Einige Frauen demonstrierten mit freiem Oberkörper, was die Medien ausschlachteten. Wie wurde das ­unter Feministinnen und in der Öffentlichkeit diskutiert?
Es ist sehr lästig, dass sich die Debatte so auf die nackten Brüste zentriert hat. Vielleicht fünf Prozent der Demons­trierenden zeigten ihre Brüste, aber in den Medien war das alles, was man sah. Das ließ den chilenischen Konservatismus nur noch deutlicher hervortreten und der Fokus auf die Nacktheit lenkte die Aufmerksamkeit vom ­­eigentlichen Problem ab. Es kamen auch viele Männer an, die meinten, den Frauen Lektionen darüber zu erteilen, welche »angemesseneren Formen« des Protests es gäbe. Sieht man sich das Niveau der Debatte und die Kritik an, kann man erkennen, dass es immer noch viele Personen gibt, die keine Ahnung haben, was Feminismus ist und was antisexistischer Kampf.

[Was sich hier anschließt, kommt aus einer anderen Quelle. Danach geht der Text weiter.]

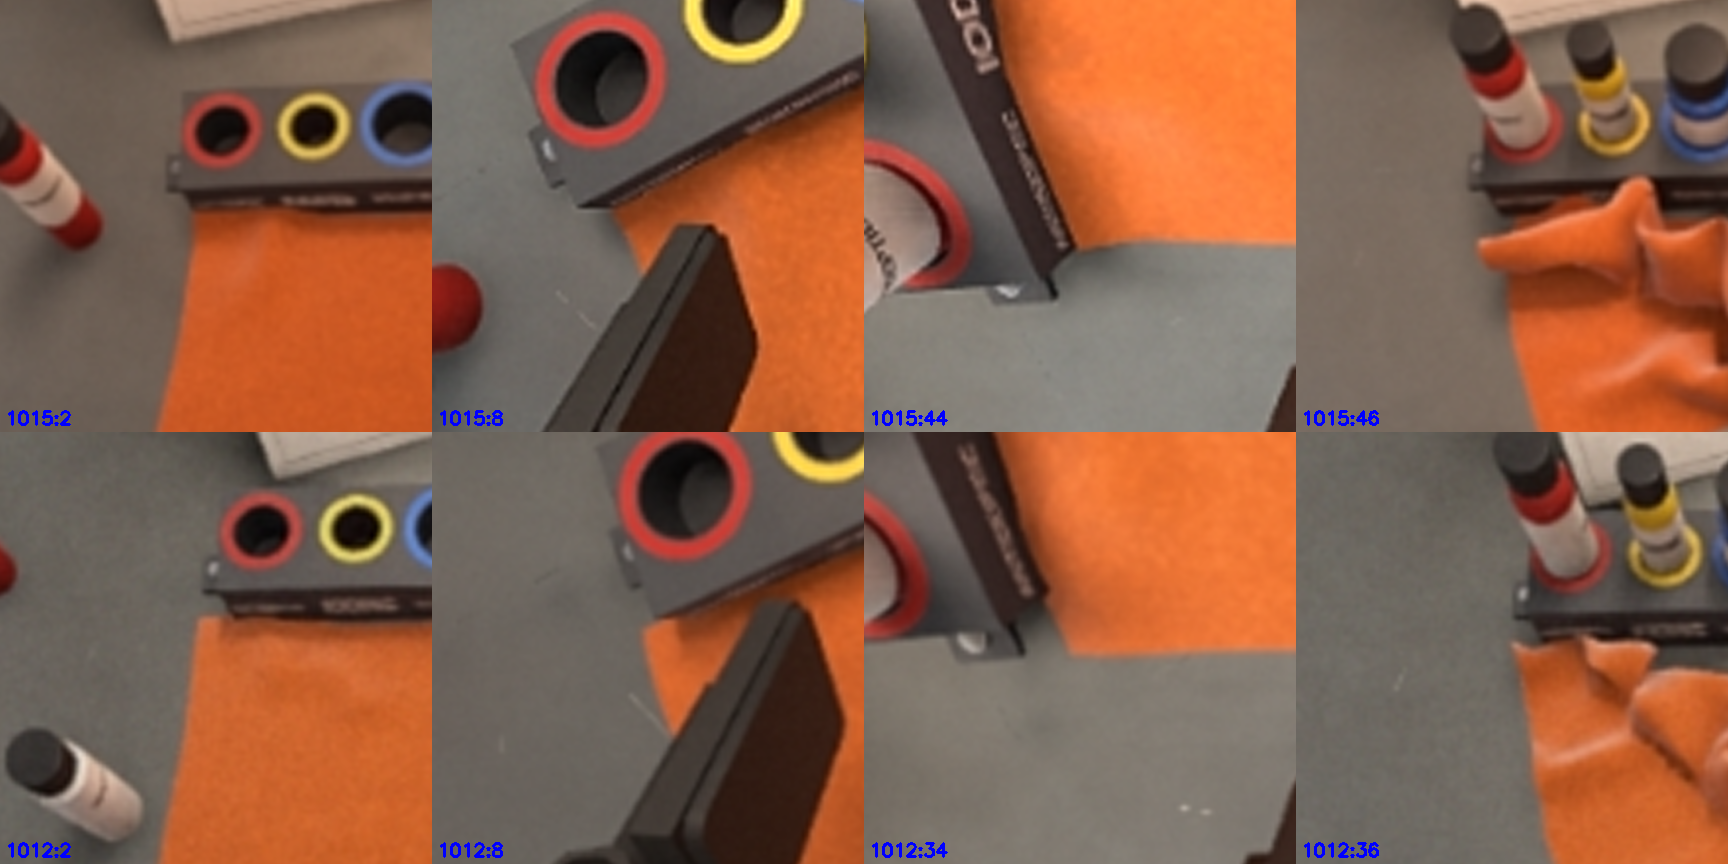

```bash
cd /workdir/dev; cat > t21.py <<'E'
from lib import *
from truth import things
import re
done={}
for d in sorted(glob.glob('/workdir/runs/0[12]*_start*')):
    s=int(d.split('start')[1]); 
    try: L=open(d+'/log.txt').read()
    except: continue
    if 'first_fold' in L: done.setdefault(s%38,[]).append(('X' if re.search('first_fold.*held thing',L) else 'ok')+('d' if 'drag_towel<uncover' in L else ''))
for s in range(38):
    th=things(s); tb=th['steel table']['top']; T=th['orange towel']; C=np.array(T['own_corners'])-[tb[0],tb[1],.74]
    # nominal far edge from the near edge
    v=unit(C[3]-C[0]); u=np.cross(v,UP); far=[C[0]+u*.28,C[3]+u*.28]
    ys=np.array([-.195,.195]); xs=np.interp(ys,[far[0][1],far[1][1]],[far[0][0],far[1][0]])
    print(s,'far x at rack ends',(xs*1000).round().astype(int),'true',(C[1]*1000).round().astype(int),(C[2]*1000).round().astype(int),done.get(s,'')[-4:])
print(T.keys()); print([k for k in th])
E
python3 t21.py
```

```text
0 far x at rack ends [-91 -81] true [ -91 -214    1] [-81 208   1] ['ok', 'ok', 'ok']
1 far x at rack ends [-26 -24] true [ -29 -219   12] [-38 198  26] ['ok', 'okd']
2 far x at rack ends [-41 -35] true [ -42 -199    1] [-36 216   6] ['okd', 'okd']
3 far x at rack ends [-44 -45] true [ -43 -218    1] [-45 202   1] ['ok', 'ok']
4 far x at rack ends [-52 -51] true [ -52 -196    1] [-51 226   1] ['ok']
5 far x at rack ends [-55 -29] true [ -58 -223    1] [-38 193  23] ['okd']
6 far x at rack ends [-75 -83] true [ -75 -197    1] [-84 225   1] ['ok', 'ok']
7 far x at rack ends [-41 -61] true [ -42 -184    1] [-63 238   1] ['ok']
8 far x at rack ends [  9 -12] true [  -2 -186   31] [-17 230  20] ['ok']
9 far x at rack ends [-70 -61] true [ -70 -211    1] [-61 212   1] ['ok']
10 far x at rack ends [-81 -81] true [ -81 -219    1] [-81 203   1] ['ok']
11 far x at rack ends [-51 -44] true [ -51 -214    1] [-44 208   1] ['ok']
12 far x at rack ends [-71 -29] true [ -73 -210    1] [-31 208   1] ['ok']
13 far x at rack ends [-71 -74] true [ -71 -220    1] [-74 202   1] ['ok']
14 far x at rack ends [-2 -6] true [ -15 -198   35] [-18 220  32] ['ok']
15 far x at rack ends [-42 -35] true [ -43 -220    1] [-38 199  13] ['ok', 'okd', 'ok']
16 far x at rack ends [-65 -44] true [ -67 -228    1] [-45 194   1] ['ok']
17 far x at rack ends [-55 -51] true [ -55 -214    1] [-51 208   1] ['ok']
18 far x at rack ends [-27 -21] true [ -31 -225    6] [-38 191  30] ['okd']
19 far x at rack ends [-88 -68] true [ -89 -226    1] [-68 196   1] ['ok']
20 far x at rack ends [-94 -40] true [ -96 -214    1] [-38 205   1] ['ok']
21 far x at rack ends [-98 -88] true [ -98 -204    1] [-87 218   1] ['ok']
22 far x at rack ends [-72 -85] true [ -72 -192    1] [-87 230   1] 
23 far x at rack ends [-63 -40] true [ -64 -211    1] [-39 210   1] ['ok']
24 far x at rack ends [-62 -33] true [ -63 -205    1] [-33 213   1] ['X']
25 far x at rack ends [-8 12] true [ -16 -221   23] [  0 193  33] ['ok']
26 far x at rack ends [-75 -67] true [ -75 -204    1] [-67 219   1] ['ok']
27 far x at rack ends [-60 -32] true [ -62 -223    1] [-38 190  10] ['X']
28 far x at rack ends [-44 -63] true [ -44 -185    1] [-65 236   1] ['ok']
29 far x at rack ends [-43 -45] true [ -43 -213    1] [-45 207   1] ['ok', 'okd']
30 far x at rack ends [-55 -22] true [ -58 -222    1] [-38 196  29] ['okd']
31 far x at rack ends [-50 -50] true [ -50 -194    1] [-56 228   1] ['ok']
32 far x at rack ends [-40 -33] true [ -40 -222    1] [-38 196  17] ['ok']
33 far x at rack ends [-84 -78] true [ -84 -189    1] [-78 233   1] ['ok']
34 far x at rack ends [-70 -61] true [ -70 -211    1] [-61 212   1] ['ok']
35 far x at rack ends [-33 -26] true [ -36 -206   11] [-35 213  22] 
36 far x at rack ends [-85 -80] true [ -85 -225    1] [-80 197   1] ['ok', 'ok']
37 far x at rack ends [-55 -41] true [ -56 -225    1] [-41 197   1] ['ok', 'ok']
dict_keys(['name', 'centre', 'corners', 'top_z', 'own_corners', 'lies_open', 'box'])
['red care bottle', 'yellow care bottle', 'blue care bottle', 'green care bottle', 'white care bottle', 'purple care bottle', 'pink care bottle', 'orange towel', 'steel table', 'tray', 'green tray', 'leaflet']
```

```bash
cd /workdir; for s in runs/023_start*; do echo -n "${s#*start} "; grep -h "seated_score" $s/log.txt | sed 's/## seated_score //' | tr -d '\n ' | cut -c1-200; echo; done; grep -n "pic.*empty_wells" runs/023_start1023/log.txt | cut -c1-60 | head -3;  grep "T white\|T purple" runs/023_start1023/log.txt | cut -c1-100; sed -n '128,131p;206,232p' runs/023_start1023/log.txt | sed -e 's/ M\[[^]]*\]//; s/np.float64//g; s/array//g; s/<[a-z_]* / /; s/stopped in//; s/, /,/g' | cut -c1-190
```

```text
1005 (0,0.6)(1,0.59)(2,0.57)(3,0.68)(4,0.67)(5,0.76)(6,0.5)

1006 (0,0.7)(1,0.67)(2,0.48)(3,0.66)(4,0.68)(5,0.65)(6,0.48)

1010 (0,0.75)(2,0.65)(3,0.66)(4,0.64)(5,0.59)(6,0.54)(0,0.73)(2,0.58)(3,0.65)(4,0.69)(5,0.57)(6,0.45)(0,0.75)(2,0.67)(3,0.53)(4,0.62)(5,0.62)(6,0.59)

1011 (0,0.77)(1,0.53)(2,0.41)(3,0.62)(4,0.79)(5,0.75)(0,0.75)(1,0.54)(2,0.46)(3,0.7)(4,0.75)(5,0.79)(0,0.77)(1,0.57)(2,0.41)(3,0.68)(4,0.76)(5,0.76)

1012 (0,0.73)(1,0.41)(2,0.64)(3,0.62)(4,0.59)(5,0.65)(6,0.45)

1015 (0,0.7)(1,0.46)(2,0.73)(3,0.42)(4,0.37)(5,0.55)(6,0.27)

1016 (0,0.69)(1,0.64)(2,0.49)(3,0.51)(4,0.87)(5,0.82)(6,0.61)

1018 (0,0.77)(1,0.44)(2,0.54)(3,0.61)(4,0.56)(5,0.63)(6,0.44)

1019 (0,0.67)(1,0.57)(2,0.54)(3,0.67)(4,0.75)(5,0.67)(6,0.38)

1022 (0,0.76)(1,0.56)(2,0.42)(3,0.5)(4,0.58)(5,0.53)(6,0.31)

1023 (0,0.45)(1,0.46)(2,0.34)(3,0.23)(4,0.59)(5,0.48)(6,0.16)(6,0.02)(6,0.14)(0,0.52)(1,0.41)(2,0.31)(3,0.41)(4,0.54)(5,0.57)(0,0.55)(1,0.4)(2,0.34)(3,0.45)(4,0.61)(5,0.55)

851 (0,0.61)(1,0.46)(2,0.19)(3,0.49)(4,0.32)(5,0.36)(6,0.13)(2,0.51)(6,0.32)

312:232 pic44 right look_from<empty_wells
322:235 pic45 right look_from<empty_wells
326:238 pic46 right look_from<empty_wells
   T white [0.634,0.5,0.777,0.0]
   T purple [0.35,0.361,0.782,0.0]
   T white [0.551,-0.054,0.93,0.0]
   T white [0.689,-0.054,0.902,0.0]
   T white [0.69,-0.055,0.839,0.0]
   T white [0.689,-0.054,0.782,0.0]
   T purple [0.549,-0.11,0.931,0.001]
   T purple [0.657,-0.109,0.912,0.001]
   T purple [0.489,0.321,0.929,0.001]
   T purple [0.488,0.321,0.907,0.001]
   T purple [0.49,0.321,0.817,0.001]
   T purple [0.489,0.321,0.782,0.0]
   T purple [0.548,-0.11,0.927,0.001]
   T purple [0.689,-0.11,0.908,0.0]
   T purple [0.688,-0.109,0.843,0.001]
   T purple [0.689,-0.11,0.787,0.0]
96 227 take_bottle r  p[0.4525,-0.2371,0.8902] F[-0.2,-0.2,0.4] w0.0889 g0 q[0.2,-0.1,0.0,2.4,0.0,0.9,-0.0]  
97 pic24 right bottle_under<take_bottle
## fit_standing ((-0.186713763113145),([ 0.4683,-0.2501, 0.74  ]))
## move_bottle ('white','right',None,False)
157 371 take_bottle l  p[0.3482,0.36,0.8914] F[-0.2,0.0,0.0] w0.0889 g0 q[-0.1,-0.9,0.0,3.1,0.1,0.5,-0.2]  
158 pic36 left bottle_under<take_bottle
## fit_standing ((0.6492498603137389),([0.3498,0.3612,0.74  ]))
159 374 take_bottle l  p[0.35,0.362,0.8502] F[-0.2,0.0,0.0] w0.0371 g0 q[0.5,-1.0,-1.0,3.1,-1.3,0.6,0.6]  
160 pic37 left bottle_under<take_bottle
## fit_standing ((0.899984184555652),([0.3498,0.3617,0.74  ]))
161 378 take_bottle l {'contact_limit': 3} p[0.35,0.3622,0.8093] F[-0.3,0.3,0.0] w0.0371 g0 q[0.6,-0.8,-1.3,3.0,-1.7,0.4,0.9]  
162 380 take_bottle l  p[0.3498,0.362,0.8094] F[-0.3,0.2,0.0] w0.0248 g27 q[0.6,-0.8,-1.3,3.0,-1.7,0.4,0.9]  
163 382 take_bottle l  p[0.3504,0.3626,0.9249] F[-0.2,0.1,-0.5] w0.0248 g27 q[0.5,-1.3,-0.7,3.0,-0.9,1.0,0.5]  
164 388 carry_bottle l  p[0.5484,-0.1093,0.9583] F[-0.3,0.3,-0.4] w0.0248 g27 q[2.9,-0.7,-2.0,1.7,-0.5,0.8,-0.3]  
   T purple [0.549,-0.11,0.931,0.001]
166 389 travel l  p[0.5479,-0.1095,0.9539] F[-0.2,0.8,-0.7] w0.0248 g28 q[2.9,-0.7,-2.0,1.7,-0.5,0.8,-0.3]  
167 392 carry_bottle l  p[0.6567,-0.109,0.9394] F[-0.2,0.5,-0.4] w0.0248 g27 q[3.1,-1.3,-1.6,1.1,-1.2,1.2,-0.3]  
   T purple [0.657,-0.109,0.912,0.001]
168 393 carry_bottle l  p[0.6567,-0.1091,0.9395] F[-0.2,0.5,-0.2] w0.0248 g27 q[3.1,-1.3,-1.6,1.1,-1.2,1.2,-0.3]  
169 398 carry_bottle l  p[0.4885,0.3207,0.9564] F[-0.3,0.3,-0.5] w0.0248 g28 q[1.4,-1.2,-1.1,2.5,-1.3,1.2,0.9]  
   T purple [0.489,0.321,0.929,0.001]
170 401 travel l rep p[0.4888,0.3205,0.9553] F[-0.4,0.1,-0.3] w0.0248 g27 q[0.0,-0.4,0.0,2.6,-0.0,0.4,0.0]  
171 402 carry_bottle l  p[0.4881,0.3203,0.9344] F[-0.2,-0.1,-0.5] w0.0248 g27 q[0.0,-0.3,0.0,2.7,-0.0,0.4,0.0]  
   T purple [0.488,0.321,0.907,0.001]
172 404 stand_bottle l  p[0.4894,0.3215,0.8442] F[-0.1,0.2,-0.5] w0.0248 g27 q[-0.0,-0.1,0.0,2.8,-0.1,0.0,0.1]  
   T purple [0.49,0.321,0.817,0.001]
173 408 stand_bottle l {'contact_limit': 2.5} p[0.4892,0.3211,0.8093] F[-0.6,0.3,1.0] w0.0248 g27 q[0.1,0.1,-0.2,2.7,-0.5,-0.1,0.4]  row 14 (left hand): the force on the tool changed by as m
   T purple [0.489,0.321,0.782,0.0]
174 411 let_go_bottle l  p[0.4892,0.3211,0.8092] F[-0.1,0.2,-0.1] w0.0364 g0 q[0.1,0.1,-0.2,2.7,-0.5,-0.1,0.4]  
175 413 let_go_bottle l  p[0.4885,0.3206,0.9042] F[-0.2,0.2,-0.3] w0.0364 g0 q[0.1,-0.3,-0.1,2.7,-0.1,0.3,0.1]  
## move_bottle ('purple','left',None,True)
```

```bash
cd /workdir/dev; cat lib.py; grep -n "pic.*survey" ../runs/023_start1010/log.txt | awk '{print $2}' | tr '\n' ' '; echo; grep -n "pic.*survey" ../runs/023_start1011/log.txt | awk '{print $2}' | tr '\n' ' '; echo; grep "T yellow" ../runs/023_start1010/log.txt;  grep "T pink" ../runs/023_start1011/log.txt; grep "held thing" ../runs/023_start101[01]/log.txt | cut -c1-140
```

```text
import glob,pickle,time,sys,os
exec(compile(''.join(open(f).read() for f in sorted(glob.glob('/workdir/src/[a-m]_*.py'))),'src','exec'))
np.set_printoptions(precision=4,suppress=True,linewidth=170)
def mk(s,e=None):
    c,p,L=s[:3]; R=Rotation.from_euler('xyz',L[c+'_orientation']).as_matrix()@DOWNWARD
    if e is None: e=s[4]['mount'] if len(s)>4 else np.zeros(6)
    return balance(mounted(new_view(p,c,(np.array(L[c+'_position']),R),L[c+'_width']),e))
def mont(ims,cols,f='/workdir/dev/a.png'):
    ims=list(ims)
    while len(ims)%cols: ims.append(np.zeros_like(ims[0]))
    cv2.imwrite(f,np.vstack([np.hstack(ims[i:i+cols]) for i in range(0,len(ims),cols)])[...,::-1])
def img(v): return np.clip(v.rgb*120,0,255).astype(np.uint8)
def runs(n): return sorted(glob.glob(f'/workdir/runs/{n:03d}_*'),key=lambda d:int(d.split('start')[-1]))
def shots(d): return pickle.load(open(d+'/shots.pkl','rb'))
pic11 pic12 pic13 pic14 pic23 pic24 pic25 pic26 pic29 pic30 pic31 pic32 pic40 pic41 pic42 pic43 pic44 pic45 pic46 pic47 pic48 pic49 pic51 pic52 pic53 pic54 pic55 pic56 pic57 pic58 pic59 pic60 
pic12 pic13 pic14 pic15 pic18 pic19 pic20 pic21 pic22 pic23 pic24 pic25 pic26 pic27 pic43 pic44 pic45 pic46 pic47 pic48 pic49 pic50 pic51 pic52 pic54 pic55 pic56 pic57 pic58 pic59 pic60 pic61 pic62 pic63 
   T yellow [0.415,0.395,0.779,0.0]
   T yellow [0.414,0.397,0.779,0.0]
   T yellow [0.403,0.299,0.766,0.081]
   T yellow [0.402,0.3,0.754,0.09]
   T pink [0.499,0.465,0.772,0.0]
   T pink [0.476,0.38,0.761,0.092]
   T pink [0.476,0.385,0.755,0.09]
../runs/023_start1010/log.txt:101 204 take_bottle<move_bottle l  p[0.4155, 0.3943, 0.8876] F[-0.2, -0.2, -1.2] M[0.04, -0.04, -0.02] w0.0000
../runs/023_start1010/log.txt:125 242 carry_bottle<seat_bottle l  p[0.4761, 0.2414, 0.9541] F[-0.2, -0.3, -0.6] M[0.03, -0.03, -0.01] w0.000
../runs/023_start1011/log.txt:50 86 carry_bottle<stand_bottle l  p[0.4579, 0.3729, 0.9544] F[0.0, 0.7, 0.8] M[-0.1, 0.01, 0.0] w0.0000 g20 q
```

Was ist für die kommenden Tage und Woche geplant?
Weiterhin werden Proteste für eine nicht sexistische Bildung geplant, auf regionaler und nationaler Ebene gibt es Frauenversammlungen. Parallel dazu gibt es sehr viele Treffen im ganzen Land und Planungen, wie es mit der Bewegung und der Arbeit zum Erreichen der Forderungen weitergehen soll, wenn der Unterricht wieder aufgenommen wird, da die Abschaffung sexistischer Bildung sicher ein langfristiges Bemühen ist.